Bella walked on through the ice-lined tunnel under Crabtree. She had been on her way to the nursery, to talk to a class of babbling five year olds. “You told me that the cube is more than just a message. You said it might be useful to me.”

“It could also be very lethal. Now that I’ve learned a little more about the state of affairs here on Janus, I’m inclined to take the cautious line.”

“I’ll tell you what we think we know,” Bella said. “The cube is two hundred tonnes of replicating material squeezed into eight cubic metres. It’s not nanotech, since we can analyse that, but something as far beyond nanotech as nanotech is beyond clockwork.”

“Continue,” Chromis said, as if this was all just a mildly diverting parlour game they’d elected to play on a rainy afternoon.

“Some of that stuff must provide something to run on, and some of it presumably enables the cube to keep repairing itself, but I doubt it needs all two hundred tonnes just for that.”

“That would be excessive.”

“So what does the rest of it do?”

Chromis hesitated before answering. “Many things.”

“No shit. Really.”

“There isn’t much it can’t do, truth be told.”

“I suspected as much. Why are you quite so reluctant to discuss this, Chromis?”

“You would be, in my shoes.”

“If you meant for me to find the cube, why is there such a problem with telling me what it does?”

“Mm. The problem is —” Chromis made a frustrated face. “The problem is, we sent out the cubes with the best of intentions, but we were not hugely confident that any of them would find you.”

“So you said.”

“But we assumed that if by some great good fortune one of the cubes did find you, then it would more than likely be after a considerable period of time had elapsed.”

“A lot of time
has
passed,” Bella said impatiently.

“But not by your reckoning. How many years has it been, Bella, since you encountered Janus? A few decades, that’s all. That’s nothing compared to the eighteen thousand years between your time and mine.”

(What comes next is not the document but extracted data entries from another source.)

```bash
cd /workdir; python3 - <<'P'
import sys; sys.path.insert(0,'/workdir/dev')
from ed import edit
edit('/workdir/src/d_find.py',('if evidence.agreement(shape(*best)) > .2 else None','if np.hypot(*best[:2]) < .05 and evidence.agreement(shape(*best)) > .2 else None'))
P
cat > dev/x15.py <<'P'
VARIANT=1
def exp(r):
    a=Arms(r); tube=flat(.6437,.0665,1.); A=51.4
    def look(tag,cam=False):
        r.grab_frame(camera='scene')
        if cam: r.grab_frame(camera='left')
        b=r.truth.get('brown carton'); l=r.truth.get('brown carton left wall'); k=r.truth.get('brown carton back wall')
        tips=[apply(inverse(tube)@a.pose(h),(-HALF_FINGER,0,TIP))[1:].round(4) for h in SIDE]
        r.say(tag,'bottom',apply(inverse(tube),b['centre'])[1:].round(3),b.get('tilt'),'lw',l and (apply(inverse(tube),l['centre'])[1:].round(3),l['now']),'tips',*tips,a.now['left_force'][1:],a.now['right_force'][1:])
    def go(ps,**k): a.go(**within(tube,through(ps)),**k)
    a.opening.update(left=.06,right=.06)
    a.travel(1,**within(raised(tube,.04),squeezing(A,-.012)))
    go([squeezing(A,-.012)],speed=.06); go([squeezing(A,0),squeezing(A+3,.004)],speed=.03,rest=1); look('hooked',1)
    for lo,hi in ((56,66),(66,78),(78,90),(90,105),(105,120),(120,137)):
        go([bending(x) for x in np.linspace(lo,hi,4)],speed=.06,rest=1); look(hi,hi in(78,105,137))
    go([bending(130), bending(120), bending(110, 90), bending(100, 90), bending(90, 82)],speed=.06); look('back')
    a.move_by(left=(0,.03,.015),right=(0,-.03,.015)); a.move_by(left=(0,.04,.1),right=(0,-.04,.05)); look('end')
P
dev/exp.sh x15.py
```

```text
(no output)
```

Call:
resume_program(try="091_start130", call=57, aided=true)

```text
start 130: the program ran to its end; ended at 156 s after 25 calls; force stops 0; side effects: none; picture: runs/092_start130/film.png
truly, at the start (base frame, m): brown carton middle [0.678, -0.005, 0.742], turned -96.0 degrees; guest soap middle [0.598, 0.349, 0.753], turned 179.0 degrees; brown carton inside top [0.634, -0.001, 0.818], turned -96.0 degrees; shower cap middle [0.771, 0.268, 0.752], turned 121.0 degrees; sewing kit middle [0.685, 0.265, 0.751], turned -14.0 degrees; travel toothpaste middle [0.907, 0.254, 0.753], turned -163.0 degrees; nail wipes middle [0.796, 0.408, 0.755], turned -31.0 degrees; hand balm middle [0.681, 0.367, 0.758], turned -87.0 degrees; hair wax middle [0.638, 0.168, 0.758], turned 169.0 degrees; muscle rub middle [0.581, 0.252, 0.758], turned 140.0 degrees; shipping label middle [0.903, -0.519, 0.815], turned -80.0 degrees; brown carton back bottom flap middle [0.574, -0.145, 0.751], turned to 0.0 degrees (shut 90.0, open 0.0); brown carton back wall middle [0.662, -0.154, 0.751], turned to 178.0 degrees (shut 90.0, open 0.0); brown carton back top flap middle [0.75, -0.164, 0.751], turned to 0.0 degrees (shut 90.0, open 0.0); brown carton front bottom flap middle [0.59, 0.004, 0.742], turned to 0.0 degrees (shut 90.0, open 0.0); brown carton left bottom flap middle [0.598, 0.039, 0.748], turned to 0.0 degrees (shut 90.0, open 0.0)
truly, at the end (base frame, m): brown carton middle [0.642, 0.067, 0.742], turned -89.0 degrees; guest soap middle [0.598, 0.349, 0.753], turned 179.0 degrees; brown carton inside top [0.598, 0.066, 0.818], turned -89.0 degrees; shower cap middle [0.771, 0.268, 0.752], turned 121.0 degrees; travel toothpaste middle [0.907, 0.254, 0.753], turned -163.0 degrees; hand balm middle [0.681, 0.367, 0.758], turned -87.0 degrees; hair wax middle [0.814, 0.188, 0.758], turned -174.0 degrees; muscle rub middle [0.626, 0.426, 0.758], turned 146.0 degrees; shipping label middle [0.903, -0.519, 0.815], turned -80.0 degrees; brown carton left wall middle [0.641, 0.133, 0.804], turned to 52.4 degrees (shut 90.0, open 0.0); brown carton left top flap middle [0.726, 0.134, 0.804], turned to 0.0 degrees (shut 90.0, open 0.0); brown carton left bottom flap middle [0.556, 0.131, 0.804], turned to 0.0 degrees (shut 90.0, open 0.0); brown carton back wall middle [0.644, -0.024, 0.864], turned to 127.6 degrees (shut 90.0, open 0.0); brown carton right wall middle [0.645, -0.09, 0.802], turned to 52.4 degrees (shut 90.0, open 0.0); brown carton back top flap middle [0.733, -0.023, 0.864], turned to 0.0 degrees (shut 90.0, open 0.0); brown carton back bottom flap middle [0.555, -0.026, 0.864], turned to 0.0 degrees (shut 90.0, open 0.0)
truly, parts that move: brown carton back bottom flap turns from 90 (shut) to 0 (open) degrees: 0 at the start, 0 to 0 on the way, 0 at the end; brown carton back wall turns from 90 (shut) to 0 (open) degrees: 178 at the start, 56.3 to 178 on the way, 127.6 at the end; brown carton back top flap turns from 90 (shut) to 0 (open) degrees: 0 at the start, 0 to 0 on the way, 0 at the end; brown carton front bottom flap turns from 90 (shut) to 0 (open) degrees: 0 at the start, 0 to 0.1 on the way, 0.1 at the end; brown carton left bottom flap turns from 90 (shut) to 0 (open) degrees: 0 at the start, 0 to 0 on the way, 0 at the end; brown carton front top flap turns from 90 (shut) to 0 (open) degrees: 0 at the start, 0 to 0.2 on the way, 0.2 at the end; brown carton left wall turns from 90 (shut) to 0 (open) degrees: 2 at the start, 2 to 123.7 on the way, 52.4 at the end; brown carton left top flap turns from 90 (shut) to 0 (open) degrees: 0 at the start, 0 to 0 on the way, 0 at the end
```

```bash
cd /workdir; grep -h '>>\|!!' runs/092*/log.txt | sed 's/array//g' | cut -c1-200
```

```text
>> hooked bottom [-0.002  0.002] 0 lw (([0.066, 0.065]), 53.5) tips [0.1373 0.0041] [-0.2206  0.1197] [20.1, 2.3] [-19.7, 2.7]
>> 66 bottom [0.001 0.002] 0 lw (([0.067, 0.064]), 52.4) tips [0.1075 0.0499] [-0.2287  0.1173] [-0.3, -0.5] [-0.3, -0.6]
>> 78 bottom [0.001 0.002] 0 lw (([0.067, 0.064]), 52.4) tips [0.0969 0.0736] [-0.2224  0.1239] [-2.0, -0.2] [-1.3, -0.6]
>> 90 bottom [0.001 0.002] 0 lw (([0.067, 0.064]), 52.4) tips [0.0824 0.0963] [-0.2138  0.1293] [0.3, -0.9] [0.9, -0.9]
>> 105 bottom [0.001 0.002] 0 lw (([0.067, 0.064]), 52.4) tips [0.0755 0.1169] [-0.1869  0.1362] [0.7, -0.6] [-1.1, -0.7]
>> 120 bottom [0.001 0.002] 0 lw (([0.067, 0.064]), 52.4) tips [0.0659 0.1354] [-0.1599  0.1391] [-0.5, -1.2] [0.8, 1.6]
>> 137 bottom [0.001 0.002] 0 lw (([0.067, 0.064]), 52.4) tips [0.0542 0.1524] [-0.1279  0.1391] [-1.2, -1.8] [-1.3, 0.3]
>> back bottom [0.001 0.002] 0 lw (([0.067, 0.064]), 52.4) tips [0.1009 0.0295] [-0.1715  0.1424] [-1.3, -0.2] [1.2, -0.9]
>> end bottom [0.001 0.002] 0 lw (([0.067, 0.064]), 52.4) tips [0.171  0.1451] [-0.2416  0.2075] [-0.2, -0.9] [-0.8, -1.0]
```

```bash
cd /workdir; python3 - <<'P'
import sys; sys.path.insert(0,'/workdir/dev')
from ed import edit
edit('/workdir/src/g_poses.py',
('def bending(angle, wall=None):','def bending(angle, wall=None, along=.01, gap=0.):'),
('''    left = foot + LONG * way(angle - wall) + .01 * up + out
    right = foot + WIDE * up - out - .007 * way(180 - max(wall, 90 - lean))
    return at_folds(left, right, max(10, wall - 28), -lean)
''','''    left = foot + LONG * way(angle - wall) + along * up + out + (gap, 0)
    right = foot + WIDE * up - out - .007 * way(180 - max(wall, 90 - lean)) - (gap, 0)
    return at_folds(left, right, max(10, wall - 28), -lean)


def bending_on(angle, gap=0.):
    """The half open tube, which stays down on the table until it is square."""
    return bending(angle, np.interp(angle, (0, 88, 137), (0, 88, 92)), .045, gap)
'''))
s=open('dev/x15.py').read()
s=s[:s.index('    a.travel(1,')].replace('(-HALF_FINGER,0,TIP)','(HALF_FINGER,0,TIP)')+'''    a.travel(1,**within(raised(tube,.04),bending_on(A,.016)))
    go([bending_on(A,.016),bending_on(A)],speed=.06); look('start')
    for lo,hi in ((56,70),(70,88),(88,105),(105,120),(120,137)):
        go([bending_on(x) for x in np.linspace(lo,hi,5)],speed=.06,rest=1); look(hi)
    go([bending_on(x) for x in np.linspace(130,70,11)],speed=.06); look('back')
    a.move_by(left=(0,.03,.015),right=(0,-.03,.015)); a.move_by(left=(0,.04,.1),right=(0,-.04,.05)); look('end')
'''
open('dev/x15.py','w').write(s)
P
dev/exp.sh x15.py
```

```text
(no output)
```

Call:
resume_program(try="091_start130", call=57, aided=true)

“It still feels like a long time to us.”

From their conversations, Bella had pieced together a coherent picture of Chromis’s world and history, and how it connected to her own. Somewhere around 2136, various lines of development had collided. What had once been servile Borderline Intelligences had jumped the tracks into genuine sentience. The luminously clever engines of Trangressive Intelligence had been much too clever, much too willing to oblige.

In an instant, humanity had found itself in possession of tools powerful enough to remake entire worlds, but equally capable of shattering them to dust. There was no war
as such
, but there were dreadful accidents, regrettable misunderstandings and hugely disproportionate retaliations. Around the edge of the system, those powers not embroiled in the transformation had looked on with something between horror and awe. The Thai expansion was less an attempt to establish a human presence beyond the solar system than a desperate effort to outrace that whirlwind of change.